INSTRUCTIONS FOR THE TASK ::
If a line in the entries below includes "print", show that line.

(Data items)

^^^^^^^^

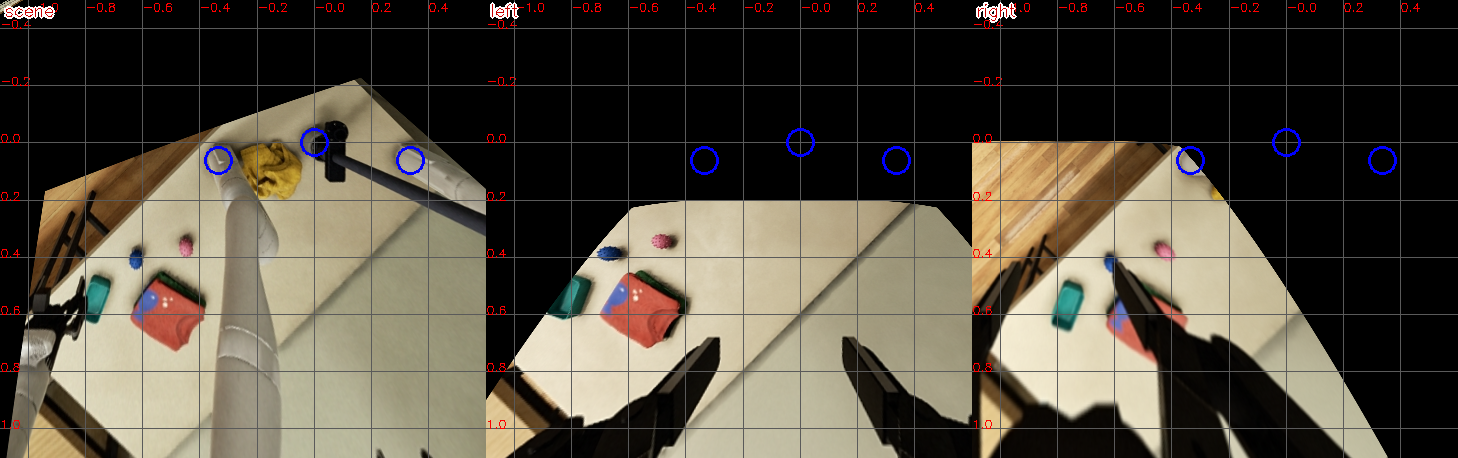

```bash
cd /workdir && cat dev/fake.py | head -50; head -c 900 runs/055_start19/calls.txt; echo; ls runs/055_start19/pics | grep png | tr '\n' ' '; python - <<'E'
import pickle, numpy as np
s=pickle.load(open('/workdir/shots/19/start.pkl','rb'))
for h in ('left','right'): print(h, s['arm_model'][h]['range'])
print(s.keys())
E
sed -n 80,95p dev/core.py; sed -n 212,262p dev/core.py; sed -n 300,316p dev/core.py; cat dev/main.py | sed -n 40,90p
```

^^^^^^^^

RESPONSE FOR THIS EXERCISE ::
for h in ('left','right'): print(h, s['arm_model'][h]['range'])
print(s.keys())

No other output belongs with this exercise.